The metabotropic glutamate receptors (mGluRs) are a family of glutamate-sensitive receptors that regulate neuronal function separately from the ionotropic glutamate receptors. By coupling to guanosine nucleotide-binding proteins (G proteins), mGluRs are able to regulate neuronal injury and survival, likely through a series of downstream protein kinase and cysteine protease signaling pathways that affect mitochondrial regulated programmed cell death (PCD). The physiological relevance of this system is supported by evidence that mGluRs are associated with cell survival in several central nervous system neurodegenerative diseases. Evidence is presented that mGluRs are also able to prevent PCD in the peripheral nervous system, and that this may provide a novel mechanism for treatment of diabetic neuropathy. In dorsal root ganglion (DRG) neurons, a high glucose load increases generation of reactive oxygen species (ROS), destabilizes the inner mitochondrial membrane potential (Deltapsi(M)), induces cytochrome c release from the mitochondrial intermembrane space, and induces downstream activation of caspases. In high-glucose conditions, the group II metabotropic glutamate agonist N-acetylaspartylglutamate (NAAG) blocks caspase activation and is completely reversed by the mGluR3 antagonist (S)-alpha-ethylglutamic acid (EGLU). Furthermore, the direct mGluR3 agonist (2R,4R)-4-aminopyrrolidine-2, 4-dicarboxylate (APDC) prevents induction of ROS. Together these findings are consistent with an emerging concept that mGluRs may protect against cellular injury by regulating oxidative stress in the neuron. More complete understanding of the complex PCD regulatory pathways mediated by mGluRs will provide new therapeutic approaches for the treatment of a wide variety of neurodegenerative diseases.

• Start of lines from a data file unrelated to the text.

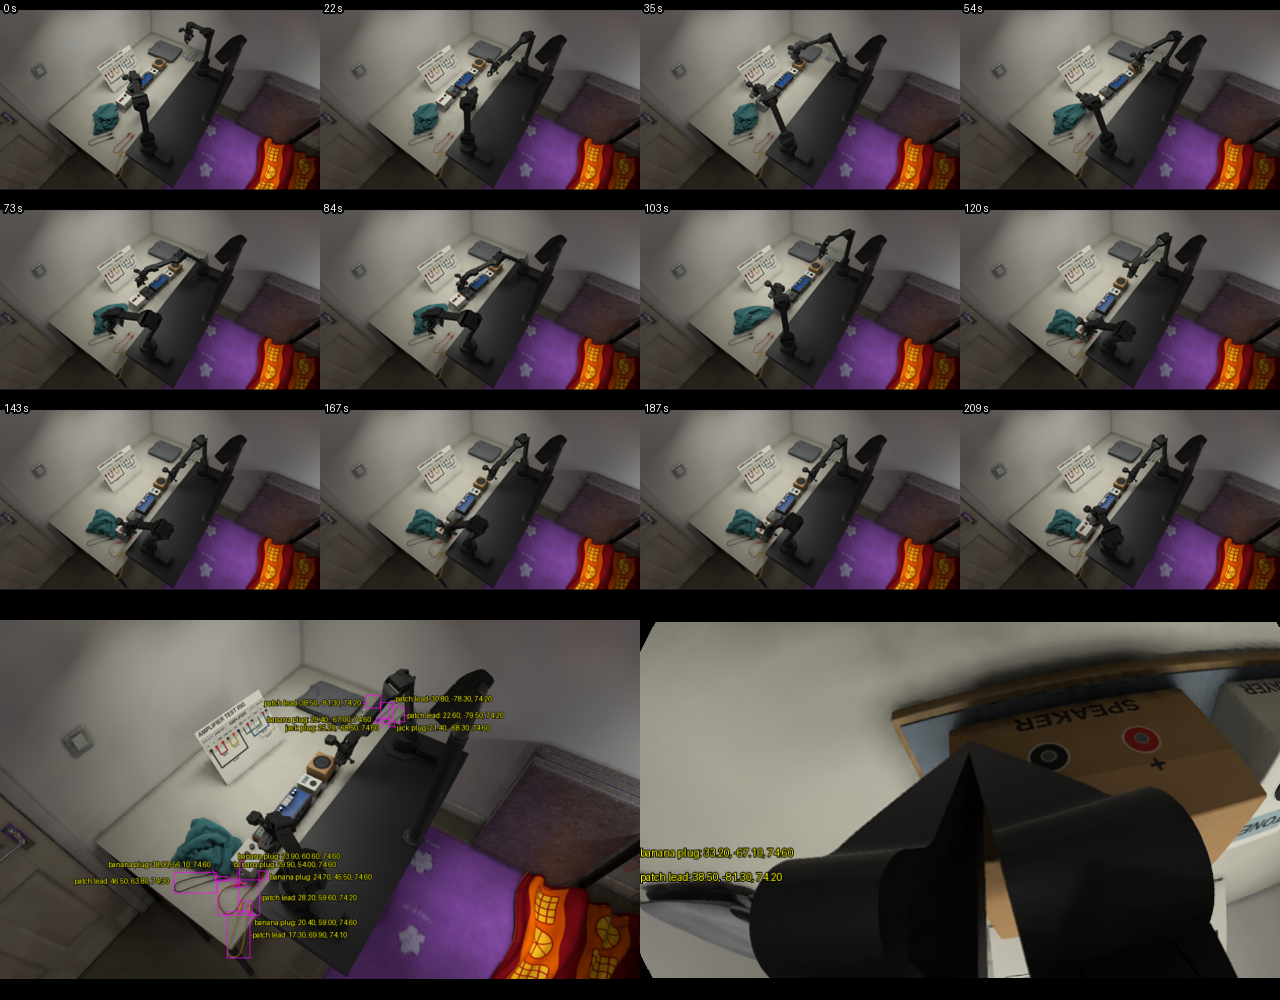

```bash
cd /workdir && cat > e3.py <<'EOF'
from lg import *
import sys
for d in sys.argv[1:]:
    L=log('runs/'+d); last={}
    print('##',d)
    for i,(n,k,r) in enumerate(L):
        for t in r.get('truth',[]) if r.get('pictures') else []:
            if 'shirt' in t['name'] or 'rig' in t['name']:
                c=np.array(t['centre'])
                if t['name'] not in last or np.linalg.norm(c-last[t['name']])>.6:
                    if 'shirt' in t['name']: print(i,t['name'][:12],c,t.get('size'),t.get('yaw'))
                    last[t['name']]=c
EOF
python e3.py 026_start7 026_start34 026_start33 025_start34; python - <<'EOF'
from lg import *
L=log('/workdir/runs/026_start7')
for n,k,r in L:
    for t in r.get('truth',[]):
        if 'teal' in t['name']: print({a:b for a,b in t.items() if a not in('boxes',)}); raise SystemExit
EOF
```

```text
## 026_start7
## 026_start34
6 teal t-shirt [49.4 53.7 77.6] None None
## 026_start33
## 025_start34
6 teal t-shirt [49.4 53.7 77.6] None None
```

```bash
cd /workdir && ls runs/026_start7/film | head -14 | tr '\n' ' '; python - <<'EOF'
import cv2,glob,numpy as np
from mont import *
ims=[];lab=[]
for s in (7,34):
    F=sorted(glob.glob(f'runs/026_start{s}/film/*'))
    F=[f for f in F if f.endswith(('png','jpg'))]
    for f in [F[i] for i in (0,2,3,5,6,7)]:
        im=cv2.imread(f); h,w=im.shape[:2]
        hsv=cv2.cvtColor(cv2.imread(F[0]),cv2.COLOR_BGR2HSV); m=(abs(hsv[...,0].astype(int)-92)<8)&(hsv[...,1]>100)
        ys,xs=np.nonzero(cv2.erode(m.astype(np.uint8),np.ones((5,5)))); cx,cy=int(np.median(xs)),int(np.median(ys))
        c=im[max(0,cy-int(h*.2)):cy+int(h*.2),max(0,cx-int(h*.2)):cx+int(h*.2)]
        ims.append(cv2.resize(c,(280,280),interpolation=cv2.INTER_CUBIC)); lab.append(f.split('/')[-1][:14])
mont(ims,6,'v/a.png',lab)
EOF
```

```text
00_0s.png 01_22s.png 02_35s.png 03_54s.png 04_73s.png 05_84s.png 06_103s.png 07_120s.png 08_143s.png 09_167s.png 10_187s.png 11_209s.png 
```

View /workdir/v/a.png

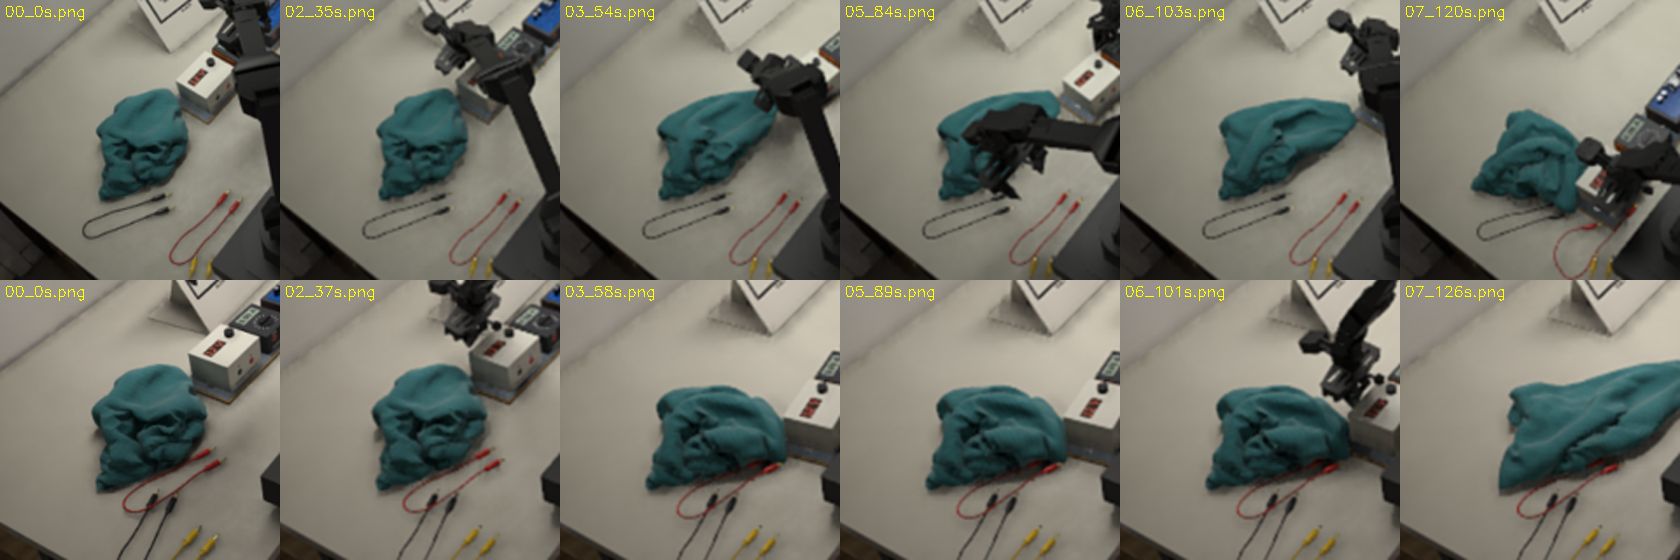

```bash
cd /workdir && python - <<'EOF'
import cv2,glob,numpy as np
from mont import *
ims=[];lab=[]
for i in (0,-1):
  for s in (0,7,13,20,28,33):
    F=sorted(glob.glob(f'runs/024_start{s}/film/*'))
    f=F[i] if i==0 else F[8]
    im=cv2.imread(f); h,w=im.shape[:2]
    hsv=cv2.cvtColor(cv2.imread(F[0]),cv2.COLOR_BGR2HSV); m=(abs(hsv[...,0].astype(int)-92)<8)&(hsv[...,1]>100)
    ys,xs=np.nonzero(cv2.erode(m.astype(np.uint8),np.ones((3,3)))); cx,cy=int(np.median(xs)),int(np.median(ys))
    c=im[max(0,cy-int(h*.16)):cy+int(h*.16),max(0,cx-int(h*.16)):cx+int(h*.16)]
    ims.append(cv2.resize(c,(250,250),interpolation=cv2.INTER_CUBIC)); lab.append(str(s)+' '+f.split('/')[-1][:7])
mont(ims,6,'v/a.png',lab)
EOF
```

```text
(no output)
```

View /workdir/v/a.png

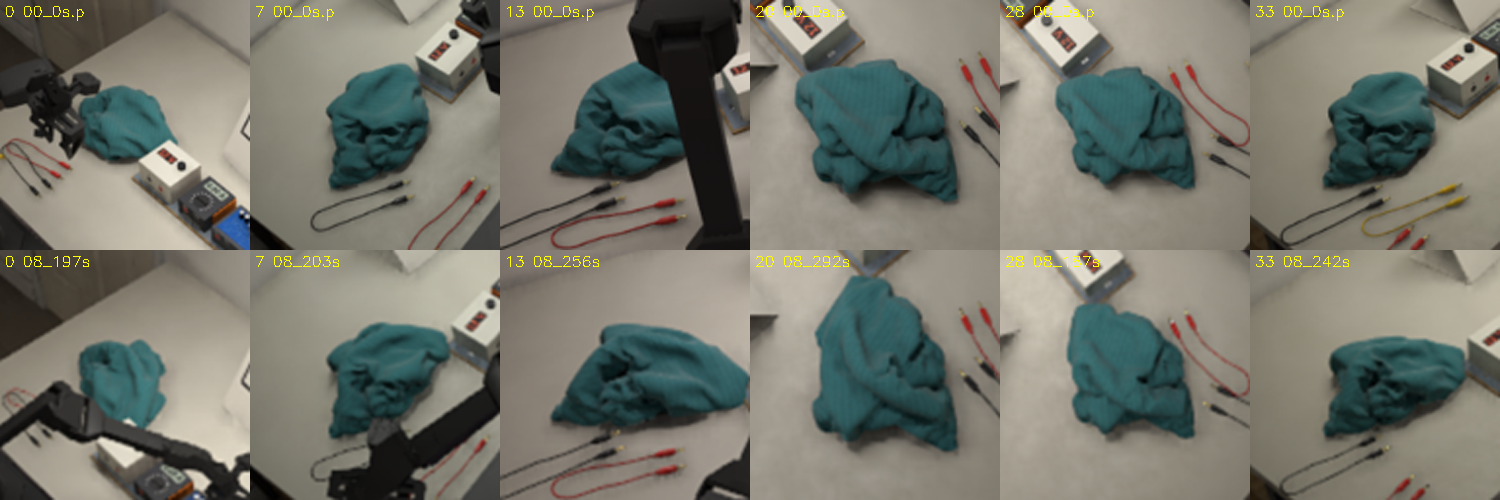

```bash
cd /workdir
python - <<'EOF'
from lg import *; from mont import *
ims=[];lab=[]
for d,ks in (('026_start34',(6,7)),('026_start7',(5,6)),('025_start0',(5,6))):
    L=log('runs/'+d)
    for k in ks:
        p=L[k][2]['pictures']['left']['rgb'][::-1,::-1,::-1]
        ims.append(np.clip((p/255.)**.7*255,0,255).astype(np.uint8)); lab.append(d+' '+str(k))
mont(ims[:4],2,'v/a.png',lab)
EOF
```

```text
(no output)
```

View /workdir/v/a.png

Metabotropic glutamate receptor 3 protects neurons from glucose‐induced oxidative injury by increasing intracellular glutathione concentration

High glucose concentrations cause oxidative injury and programmed cell death in neurons, and can lead to diabetic neuropathy. Activating the type 3 metabotropic glutamate receptor (mGluR3) prevents glucose‐induced oxidative injury in dorsal root ganglion neurons co‐cultured with Schwann cells. To determine the mechanisms of protection, studies were performed in rat dorsal root ganglion neuron–Schwann cell co‐cultures. The mGluR3 agonist 2R,4R‐4‐aminopyrrolidine‐2,4‐dicarboxylate prevented glucose‐induced inner mitochondrial membrane depolarization, reactive oxygen species accumulation, and programmed cell death, and increased glutathione (GSH) concentration in co‐cultured neurons and Schwann cells, but not in neurons cultured without Schwann cells. Protection was diminished in neurons treated with the GSH synthesis inhibitor l‐buthionine‐sulfoximine, suggesting that mGluR‐mediated protection requires GSH synthesis. GSH precursors and the GSH precursor GSH‐ethyl ester also protected neurons from glucose‐induced injury, indicating that GSH synthesis in Schwann cells, and transport of reaction precursors to neurons, may underlie mGluR‐mediated neuroprotection. These results support the conclusions that activating glial mGluR3 protects neurons from glucose‐induced oxidative injury by increasing free radical scavenging and stabilizing mitochondrial function, through increased GSH antioxidant defense.